Heat the oven to 200C (180C fan)/390F/gas 6. Rinse the basmati, then place it in a saucepan with a litre of water and the bay leaves, cardamom pods and salt. Bring to a boil, cook for 10-12 minutes, until three-quarters cooked, then strain.
For assembling the layered dish, put a tablespoon of melted ghee in a oven-safe dish for which you have a secure cover. Ladle in half the spiced vegetables, then top that with some the rice. Sprinkle a portion the saffron water, ginger, mint, ground cardamom and spice blend, then top with the reserved fried onions. Layer with the rest of vegetable curry, then arrange the remaining rice. Top with the remaining clarified butter, saffron liquid, ginger, mint, ground cardamom and spice mix.
Cover with parchment, place lid securely, then cook on the middle shelf of the oven for about fifteen minutes, so the aromas soak into the grains. Remove of the oven, leave to rest, keeping covered, for several minutes, then remove the lid and present with yogurt sauce and salad.
Rajasthani Achari Kaddu (Squash with Pickling Spices Sauté)
The Hindi term "achari" refers to seasoning a dish using pickling spices, and the mix contains mustard, fennel seeds, fenugreek seeds, cumin, hing and kalonji, but they're not used only in pickles. This mixture also features in all manner of curries and stir-fries, such as this one.
Prep 10 min
Cook 30 min
Yields 4
1 tsp black mustard seeds
½ tsp fenugreek seeds
1 tsp fennel seeds
4 tbsp vegetable oil
1 pinch asafoetida
5cm piece fresh ginger, peeled and finely chopped
750g squash flesh, or use pumpkin, cubed
1 tsp mild chilli powder
½ tsp ground turmeric
Salt, as needed
1 tbsp jaggery, or substitute with brown sugar
2 tsp dried mango powder
Place the mustard, fenugreek and fennel seeds in a mortar, roughly grind, then reserve. Put the cooking oil in a spacious skillet or Indian wok on a medium heat. Introduce the crushed spices and the asafoetida, and sauté, stirring, for a few seconds. Mix in the chopped ginger, fry for a short while, then add the pumpkin pieces, chili powder and turmeric, and fry, stirring, for several additional minutes.
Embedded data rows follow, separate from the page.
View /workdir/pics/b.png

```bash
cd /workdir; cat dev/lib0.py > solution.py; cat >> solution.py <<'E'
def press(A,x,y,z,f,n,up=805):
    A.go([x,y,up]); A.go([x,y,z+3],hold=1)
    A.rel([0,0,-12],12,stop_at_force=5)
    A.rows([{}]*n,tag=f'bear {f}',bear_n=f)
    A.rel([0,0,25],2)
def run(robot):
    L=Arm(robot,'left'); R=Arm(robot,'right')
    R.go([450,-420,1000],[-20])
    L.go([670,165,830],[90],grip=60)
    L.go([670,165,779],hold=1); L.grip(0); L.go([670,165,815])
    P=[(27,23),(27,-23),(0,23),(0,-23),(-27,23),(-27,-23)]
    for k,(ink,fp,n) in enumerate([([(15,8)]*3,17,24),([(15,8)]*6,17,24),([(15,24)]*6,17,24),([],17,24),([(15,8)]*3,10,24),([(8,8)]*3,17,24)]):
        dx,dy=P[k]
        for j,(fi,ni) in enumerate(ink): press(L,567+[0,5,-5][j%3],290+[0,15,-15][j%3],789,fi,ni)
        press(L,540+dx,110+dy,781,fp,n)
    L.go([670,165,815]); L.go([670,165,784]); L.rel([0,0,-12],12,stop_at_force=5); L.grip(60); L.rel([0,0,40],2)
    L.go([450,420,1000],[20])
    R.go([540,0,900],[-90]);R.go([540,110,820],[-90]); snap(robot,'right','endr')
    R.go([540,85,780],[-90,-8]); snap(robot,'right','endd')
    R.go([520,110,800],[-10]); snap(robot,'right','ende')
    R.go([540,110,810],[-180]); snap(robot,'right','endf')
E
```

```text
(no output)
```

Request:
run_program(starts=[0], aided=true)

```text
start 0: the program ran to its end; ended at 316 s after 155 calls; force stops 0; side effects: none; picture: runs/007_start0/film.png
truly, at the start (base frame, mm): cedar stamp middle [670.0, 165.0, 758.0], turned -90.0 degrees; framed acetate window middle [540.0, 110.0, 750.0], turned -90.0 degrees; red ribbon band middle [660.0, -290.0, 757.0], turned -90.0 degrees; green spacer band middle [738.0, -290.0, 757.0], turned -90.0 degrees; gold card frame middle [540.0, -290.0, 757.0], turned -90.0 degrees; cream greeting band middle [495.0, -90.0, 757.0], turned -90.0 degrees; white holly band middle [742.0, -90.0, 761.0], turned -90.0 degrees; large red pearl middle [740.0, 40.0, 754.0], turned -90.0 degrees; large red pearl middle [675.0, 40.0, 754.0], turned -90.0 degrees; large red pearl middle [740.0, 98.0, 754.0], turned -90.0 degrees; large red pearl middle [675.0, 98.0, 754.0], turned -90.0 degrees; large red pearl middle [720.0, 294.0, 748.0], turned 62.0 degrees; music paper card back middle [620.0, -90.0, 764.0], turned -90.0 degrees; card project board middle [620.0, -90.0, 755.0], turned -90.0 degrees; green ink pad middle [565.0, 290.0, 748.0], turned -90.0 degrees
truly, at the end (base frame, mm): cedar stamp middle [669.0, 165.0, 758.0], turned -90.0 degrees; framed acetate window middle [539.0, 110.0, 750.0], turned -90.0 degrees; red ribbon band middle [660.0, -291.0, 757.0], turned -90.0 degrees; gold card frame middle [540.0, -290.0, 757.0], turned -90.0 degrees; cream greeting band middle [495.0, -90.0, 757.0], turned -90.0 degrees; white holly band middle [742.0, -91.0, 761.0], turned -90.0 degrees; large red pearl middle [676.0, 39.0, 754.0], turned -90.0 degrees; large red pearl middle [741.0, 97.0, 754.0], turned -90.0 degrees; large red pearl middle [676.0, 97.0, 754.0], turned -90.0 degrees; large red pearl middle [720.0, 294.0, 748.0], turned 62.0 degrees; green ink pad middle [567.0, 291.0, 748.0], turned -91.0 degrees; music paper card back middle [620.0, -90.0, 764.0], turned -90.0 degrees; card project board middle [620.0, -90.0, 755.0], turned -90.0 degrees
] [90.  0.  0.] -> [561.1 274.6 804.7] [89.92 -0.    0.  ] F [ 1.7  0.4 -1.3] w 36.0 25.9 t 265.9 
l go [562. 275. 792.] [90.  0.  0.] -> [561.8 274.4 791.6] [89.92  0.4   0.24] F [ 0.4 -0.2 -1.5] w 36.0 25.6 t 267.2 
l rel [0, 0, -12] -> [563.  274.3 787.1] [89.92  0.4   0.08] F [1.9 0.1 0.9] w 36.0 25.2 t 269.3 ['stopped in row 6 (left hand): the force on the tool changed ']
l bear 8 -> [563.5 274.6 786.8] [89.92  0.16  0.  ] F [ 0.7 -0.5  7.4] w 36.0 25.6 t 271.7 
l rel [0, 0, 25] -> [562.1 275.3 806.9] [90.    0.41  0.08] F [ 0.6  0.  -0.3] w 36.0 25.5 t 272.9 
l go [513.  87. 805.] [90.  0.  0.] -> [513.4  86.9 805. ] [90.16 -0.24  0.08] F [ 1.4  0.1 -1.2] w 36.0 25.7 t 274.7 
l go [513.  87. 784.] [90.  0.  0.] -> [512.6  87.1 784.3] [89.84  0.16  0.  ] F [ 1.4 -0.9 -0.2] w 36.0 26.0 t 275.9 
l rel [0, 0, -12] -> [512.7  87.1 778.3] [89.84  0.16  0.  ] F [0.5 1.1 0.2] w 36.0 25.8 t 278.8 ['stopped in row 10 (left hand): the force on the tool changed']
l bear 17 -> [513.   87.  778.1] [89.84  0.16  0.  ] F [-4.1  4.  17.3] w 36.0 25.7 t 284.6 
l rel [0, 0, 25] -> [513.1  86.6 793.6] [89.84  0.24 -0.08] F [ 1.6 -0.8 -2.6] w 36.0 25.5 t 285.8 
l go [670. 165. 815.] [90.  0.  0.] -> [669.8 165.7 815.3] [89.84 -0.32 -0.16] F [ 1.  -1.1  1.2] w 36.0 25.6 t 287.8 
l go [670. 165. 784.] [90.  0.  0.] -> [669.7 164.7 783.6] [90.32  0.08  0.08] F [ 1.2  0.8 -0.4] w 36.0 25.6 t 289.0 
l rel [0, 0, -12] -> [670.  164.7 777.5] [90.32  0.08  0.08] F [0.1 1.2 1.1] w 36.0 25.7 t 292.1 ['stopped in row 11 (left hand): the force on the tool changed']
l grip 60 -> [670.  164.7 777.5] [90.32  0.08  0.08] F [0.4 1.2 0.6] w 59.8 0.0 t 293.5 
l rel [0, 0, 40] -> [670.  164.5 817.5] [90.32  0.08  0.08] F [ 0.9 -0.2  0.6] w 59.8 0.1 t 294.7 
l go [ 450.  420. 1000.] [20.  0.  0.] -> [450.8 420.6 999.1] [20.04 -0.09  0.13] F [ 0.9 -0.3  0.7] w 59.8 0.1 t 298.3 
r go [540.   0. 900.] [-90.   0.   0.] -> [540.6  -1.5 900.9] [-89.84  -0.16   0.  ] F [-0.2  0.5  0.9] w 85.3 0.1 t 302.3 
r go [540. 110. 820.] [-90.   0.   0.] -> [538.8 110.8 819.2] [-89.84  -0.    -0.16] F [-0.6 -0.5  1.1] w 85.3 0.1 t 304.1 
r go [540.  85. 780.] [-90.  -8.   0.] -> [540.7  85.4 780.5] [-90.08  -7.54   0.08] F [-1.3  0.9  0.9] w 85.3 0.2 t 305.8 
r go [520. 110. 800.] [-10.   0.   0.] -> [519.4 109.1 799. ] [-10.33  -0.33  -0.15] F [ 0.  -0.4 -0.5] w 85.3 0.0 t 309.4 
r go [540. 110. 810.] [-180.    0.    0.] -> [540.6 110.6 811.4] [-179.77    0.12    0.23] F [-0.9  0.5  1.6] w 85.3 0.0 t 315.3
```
Pour a small amount liquid to the pot, season with salt to taste and heat until bubbling. Place lid, reduce the heat, and leave to cook for 20 minutes, stirring once halfway. Mix in the jaggery, crushing some of the pieces a bit, then incorporate the dried mango, mix thoroughly and present hot with flatbreads or leavened bread.